Merrill Lynch is creating a guide to help wealthy people choose how to spend their money, and there are only 4 options
- Wealth and freedom of choice go hand-in-hand: The more money you have, the more choices you have.
- But once you've reached a comfortable level of wealth, your spending should align with your end goal, and there are only four options, according to a forthcoming guide from Merrill Lynch.
- The guide asks people to decide what they want to do with their wealth: Do you want to spend your fortune, maintain the current level, preserve its buying power, or grow it as much as possible?
Wealth is often equated with freedom: The more you have, the more choices you're able to make.
But even high-net-worth people fret about their spending.
That's according to New York Times writer Paul Sullivan, who in his latest column reports that Merrill Lynch's private banking and investment group is developing a guide to help wealthy clients manage their cash flow.
The guide, which Sullivan says will be released this spring, defines various spending priorities, from mortgage payments to charitable donations to impulse buys. Understanding all the ways in which money is spent today is an essential step in planning for future wealth.
Most importantly, it asks people to decide what they want to happen to the wealth they've already built.
"There are only four choices: Spend it down, keep it at the current level, preserve its buying power by having its value keep up with inflation, or spend or invest it to grow as much as possible," Sullivan wrote.
"Deciding how to decide is really important," Valerie Galinskaya, director of the Center for Family Wealth Dynamics and Governance, told the Times.
The guide is handy regardless of net worth level. If you're choosing the option to grow your net worth, whether you want to hit the $1 million (R13 million) mark or the $50 million (R691 million) mark, the same principles apply. Aiming for a more precise goal allows you to fix current spending to make that happen. Even if you can technically afford something, the question becomes whether or not you should be buying it.
As Sullivan wrote, "increasing wealth while spending heavily is difficult without additional sources of income. If a portfolio grows at 5% a year, for example, but inflation is 3% and taxes are 2%, there isn't a lot of room for spending if you want your net worth to grow." It's the people who recognize this simple fact - and adjust their spending accordingly - who become millionaires and billionaires.

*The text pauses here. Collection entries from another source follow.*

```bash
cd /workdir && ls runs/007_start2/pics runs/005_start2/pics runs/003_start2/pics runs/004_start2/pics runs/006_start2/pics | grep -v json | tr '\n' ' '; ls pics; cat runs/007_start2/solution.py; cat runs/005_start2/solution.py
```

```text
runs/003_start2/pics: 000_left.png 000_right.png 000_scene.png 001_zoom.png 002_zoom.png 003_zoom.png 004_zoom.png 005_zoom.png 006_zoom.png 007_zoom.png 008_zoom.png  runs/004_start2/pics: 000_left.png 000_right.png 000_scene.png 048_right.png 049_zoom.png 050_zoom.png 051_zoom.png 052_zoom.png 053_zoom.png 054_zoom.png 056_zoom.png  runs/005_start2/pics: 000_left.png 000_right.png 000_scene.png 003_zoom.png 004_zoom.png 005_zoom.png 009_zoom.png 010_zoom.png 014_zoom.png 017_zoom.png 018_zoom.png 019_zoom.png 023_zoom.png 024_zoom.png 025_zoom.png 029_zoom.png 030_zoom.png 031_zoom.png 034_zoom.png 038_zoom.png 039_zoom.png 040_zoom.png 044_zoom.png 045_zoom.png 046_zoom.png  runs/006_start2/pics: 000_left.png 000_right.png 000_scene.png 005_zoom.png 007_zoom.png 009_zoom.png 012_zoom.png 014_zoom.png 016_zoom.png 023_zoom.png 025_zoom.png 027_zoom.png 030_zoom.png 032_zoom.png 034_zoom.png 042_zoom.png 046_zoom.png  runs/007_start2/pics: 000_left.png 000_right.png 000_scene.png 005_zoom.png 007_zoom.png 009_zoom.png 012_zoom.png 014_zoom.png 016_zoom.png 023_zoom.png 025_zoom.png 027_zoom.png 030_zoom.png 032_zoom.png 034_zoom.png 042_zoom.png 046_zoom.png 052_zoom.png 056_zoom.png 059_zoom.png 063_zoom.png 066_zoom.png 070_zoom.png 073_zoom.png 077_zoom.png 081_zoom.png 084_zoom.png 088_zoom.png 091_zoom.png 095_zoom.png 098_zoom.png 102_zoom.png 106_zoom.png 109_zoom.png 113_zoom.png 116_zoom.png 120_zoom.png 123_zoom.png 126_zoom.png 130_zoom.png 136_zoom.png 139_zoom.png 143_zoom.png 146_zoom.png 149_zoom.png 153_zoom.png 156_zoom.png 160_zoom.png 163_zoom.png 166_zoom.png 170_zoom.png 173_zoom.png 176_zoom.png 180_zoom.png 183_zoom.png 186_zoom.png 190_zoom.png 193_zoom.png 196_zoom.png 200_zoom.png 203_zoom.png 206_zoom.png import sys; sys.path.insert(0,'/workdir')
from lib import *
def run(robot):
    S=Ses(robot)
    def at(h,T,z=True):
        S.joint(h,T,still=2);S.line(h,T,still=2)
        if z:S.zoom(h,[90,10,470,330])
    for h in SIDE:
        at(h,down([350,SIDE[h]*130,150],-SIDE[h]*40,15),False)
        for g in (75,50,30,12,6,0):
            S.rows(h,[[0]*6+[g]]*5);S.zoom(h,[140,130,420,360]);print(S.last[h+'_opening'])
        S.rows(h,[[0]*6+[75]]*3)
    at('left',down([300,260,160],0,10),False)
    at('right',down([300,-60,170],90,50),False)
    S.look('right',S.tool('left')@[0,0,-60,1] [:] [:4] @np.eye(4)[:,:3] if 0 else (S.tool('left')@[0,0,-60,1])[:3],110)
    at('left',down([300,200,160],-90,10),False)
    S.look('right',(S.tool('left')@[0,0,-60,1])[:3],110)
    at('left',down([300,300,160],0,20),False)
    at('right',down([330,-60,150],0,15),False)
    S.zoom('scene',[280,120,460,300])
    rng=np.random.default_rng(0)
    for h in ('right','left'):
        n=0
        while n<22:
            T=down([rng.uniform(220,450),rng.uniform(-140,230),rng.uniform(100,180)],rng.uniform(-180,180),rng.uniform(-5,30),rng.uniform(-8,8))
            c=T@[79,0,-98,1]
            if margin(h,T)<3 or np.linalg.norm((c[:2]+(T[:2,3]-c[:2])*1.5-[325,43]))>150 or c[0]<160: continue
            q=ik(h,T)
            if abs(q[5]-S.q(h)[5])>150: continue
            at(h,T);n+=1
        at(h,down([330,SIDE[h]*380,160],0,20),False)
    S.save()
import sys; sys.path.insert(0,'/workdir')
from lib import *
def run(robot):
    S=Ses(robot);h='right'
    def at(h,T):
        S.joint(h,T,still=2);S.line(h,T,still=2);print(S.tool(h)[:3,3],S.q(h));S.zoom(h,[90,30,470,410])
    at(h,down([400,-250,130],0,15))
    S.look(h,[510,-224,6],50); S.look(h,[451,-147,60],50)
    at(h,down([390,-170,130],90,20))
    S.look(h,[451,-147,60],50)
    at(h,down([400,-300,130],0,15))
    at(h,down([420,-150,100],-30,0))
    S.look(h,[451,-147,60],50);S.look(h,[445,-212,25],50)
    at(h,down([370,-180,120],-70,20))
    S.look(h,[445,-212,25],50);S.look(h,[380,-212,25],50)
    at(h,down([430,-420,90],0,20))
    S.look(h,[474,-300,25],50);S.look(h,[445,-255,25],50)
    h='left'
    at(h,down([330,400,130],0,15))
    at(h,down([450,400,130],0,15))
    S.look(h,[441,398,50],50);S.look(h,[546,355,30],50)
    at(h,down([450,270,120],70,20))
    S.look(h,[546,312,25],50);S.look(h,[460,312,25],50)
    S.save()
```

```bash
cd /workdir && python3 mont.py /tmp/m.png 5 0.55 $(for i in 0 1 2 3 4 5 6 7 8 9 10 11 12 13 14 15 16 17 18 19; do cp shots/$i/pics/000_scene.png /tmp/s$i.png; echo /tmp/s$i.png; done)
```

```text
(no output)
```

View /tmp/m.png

Chris Hogan, the author of "Everyday Millionaires: How Ordinary People Built Extraordinary Wealth - and How You Can Too," surveyed 10,000 American millionaires for seven months, and found many of them live on less than they make and exercise discipline when it comes to budgeting, Business Insider's Hillary Hoffower reported.
"Millionaires don't accidentally live on less than they make," Hogan wrote. "They do it on purpose, because they have a plan. They're deciding. Living without a budget, though, is the very definition of sliding into misfortune."
It starts with identifying your values: Do you want to set your children up with a seven-figure nest egg? Do you want half of your fortune to go to charity? Do you want to stop working and spend retirement traveling the world?
The answers to these questions will eventually lead to choosing one of the four options.
As Lee Miller, regional director of the New York office for Glenmede Trust, told the Times, "If there isn't a driver to do something else, you really don't need to make any changes. It's all about learning to make choices.